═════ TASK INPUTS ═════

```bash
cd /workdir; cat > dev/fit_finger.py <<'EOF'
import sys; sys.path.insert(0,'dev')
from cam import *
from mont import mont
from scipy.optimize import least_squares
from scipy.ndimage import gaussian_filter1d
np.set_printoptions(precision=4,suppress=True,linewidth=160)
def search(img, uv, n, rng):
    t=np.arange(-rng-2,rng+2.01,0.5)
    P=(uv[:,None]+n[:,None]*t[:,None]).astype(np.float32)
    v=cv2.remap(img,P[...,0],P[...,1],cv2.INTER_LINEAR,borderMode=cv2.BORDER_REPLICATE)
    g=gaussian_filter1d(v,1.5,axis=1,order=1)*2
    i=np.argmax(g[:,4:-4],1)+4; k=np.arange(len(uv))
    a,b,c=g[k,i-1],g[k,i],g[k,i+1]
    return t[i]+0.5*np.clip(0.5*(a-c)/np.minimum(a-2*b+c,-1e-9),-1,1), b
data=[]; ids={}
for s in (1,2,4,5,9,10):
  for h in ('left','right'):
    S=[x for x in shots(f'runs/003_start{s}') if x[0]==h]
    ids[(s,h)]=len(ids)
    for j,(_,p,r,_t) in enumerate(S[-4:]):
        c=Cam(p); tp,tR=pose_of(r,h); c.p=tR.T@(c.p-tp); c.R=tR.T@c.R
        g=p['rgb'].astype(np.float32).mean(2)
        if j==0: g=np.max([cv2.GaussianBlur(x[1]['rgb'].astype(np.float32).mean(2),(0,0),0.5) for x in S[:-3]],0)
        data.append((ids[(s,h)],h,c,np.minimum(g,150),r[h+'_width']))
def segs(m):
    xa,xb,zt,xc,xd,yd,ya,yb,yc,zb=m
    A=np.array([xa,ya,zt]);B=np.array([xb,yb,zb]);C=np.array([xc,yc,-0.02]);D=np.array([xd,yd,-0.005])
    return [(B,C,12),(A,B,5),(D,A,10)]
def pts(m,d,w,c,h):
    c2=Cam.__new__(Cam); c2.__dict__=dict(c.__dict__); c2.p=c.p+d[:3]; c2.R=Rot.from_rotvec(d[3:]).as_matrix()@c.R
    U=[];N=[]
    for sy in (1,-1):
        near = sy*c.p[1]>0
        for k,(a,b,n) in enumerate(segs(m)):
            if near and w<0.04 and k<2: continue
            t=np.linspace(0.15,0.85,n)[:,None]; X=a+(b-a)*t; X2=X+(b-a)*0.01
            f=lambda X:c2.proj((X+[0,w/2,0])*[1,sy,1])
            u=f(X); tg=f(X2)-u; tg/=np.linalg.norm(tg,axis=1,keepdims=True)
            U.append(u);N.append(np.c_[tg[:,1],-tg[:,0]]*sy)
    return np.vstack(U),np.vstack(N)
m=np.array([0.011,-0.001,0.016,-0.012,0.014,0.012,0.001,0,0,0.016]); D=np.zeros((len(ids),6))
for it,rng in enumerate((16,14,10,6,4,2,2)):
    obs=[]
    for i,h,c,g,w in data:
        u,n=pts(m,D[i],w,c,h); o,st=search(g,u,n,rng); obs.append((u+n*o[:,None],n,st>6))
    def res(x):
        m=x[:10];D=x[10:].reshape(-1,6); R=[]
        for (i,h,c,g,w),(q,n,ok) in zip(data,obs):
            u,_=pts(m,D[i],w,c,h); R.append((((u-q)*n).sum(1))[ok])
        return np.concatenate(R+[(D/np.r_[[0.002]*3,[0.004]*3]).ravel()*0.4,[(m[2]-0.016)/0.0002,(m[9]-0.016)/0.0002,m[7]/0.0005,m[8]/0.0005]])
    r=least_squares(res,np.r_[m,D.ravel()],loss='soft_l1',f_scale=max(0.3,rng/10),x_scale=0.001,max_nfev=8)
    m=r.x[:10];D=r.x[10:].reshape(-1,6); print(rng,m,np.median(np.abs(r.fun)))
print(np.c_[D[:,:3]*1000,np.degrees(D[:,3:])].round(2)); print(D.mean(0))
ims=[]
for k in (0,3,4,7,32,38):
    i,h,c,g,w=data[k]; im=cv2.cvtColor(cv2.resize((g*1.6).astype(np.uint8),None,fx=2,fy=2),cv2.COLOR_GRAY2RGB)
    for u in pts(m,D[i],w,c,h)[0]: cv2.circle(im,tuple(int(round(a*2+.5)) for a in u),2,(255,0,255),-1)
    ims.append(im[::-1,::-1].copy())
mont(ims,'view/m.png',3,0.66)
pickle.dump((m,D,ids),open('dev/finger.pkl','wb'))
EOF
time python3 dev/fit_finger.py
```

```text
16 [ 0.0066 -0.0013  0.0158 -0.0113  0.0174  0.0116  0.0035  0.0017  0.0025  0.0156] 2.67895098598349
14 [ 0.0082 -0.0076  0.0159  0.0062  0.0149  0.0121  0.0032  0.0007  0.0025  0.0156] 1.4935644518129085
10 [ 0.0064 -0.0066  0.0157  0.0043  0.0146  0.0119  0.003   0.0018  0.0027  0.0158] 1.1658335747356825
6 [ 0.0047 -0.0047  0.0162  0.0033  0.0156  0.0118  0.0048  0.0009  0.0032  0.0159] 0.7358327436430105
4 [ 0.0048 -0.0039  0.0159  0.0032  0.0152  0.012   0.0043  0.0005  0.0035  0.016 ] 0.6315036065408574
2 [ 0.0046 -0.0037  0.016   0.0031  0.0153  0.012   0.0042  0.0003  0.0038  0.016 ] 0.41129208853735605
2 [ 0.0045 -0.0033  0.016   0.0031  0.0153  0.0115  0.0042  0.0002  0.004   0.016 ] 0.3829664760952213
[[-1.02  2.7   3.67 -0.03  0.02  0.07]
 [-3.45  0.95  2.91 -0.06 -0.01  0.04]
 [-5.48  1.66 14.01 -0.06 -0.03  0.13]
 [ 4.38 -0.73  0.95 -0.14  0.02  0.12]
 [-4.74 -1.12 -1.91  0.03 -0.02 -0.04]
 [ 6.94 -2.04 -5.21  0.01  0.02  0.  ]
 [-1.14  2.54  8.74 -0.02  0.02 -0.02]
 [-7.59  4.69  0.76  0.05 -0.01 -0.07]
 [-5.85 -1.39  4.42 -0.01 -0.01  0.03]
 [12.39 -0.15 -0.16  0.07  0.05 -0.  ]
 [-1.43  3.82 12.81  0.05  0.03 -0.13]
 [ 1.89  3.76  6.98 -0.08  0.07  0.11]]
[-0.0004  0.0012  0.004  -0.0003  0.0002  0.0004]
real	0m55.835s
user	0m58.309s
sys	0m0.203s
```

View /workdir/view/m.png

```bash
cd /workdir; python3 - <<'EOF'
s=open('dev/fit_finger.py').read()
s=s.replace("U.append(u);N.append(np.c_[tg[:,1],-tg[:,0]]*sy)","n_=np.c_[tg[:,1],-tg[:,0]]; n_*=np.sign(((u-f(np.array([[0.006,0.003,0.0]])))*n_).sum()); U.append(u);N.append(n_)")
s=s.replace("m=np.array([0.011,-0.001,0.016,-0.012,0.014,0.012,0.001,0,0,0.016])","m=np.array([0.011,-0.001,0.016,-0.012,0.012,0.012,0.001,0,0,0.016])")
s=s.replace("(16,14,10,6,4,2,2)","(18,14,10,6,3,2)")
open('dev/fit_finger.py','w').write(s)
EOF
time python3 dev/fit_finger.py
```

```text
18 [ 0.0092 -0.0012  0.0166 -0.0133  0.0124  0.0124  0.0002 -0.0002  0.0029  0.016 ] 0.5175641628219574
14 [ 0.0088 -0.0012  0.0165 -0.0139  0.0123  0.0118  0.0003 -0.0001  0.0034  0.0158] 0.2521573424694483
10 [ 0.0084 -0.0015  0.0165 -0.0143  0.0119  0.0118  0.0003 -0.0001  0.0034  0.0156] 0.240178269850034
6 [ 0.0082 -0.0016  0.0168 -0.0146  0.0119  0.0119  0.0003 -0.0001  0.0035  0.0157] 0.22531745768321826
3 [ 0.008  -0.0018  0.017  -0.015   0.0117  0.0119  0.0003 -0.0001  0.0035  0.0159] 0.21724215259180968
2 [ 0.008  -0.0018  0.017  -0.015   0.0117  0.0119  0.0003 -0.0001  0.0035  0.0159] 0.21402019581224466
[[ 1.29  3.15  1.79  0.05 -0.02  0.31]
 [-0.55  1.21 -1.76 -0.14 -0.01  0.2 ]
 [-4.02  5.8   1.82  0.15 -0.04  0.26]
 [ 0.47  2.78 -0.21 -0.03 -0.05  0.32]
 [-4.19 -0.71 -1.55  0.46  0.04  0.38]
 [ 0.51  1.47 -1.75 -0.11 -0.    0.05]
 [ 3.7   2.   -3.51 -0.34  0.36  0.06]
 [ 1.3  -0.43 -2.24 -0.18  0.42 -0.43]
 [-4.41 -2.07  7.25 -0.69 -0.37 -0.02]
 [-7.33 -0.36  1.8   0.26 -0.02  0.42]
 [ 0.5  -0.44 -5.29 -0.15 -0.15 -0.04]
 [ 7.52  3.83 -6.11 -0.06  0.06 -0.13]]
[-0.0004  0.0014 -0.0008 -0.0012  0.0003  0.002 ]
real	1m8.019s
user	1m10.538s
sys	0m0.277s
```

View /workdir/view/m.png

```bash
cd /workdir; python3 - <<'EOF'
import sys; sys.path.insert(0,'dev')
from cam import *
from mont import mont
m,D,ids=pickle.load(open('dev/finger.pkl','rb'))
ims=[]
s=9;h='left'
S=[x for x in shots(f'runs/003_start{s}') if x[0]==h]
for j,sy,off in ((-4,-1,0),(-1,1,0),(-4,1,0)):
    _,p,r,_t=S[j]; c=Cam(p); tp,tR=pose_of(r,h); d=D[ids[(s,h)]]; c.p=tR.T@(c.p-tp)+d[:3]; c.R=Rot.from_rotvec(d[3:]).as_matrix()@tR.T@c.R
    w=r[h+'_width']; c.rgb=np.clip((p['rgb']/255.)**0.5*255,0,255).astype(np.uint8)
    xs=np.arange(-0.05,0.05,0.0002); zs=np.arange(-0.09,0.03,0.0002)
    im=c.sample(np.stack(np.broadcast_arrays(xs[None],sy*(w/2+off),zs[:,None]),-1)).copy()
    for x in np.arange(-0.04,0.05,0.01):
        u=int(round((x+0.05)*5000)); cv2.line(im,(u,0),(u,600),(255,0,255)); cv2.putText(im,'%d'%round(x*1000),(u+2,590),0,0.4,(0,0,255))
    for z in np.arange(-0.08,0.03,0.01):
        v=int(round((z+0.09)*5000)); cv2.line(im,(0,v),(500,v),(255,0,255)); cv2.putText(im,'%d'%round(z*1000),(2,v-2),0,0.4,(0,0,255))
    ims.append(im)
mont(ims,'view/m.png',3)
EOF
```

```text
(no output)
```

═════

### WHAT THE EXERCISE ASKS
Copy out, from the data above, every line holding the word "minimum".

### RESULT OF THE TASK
    return t[i]+0.5*np.clip(0.5*(a-c)/np.minimum(a-2*b+c,-1e-9),-1,1), b
        data.append((ids[(s,h)],h,c,np.minimum(g,150),r[h+'_width']))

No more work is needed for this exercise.